Most interestingly, the reporter accompanied some of the politicians back to their first apartments, and the takeaway was that “all of these neighborhoods have changed tremendously since the candidates were in residence, in terms of safety, expense and the culinary options.”
I found the same things when I went back to my first place in then-grotty Tribeca. My old warehouse loft sublet now has a cafe and a spa directly across the street from it.
Have you gone back to your first apartment recently to see how the neighborhood has changed?
(« see the photo slideshow on the NYTimes website)

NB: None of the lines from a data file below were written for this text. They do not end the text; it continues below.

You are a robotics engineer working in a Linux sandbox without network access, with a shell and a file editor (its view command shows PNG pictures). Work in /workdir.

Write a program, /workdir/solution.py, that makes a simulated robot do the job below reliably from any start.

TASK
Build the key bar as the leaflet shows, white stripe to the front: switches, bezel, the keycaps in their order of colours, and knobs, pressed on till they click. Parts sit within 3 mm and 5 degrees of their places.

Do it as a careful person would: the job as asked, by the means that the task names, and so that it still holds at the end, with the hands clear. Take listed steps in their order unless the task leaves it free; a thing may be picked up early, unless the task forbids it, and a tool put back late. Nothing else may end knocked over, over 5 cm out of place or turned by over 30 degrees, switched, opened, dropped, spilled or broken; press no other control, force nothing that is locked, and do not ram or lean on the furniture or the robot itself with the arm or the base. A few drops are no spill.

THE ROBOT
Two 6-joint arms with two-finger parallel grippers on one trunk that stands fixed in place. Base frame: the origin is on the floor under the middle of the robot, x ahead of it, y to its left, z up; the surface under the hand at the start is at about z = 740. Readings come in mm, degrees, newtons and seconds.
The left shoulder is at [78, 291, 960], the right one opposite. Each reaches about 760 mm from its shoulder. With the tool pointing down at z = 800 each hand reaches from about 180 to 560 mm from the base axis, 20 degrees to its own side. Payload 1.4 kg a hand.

One apartment did not have space for a bed. Another had an exposed brick wall that had been left unsealed, and so spread a fine sprinkling of dust around the apartment. A third apartment had a bathtub in the kitchen.
What these places have in common, aside from a touch of the peculiar, is that they were the first New York City apartments, after college, of the people now campaigning to live rent-free in Gracie Mansion: the major candidates for mayor.
Asked to describe the first place they lived as young adults, most of the candidates recalled with fondness the small spaces where they started out — in Brooklyn, Queens and Manhattan, with two Republicans in the dark blue of the Upper West Side — even if some had difficulty remembering precisely where those apartments were.
“It could’ve been this one, or it could’ve been — no, definitely not that,” Joseph J. Lhota said on a recent stroll down his old block, on West 87th Street, as he looked for familiar landmarks to jog his memory. “Nineteen eighty was how long ago?”
His fifth-floor walk-up was the apartment prone to wall dust. He finally recognized the building by its entryway.
John C. Liu spoke affectionately of his first apartment, a studio in Woodside, Queens, that he shared with a cat he called Psst. (His was the place too small to fit a bed, so he slept on a foldout futon.) John A. Catsimatidis lived in a two-bedroom at 333 West 86th Street, first by himself, beginning in 1970, and later with his parents, whom he persuaded to move in with him. Anthony D. Weiner started off in a one-bedroom apartment at 2276 Homecrest Avenue in Brooklyn, which he described in an e-mail as “plenty big for a skinny kid.”
Not all the candidates were enamored of these memories. William C. Thompson Jr., who moved into a studio on Prospect Park West and 14th Street in Park Slope in fall 1974, lasted there only three months. He said he left because his apartment was robbed.
Mr. Lhota lived in a one-bedroom apartment at 42 West 87th Street for two years, when he was working long hours as an investment banker. He recalled making frequent trips to Barney Greengrass for bagels and lox, and dropping off his dirty clothes at a laundry nearby to be washed and folded.
He also recalled what he described as a crack den across the street, and an empty lot just next door to it that was used as a “shooting gallery.”
“You didn’t walk on that side of the street,” Mr. Lhota said.
When he found the building on that recent tour with a reporter, he also found its owner, Michael Kaner, who happened to be walking toward his car out front. Mr. Kaner’s father, Simon Kaner, owned the building when Mr. Lhota was a tenant.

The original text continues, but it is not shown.